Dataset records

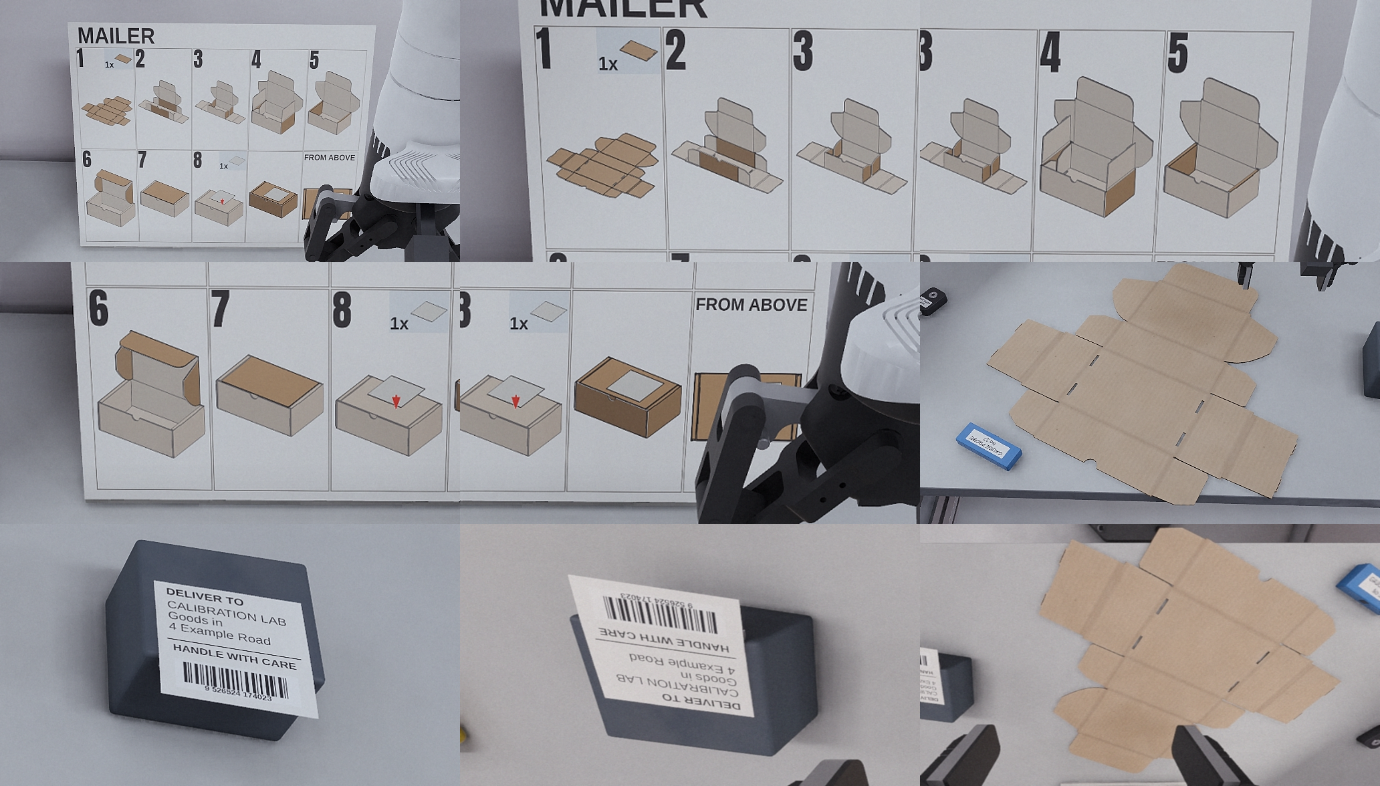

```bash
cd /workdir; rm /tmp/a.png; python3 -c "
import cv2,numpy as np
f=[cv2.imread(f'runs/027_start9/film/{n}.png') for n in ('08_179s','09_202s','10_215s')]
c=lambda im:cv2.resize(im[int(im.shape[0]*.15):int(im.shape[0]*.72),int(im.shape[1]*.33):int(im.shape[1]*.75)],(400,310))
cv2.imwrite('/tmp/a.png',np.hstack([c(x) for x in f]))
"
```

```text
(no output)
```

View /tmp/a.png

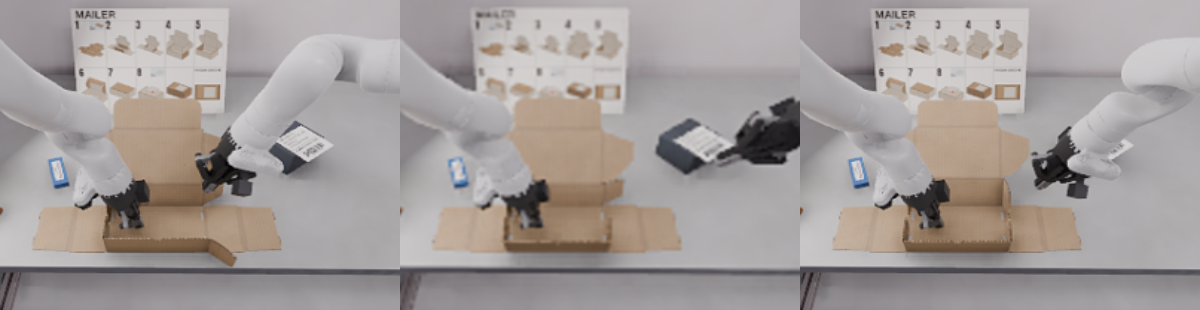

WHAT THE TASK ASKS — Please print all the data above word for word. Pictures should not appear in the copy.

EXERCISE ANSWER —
```bash
cd /workdir; rm /tmp/a.png; python3 -c "
import cv2,numpy as np
f=[cv2.imread(f'runs/027_start9/film/{n}.png') for n in ('08_179s','09_202s','10_215s')]
c=lambda im:cv2.resize(im[int(im.shape[0]*.15):int(im.shape[0]*.72),int(im.shape[1]*.33):int(im.shape[1]*.75)],(400,310))
cv2.imwrite('/tmp/a.png',np.hstack([c(x) for x in f]))
"
```

```text
(no output)
```

View /tmp/a.png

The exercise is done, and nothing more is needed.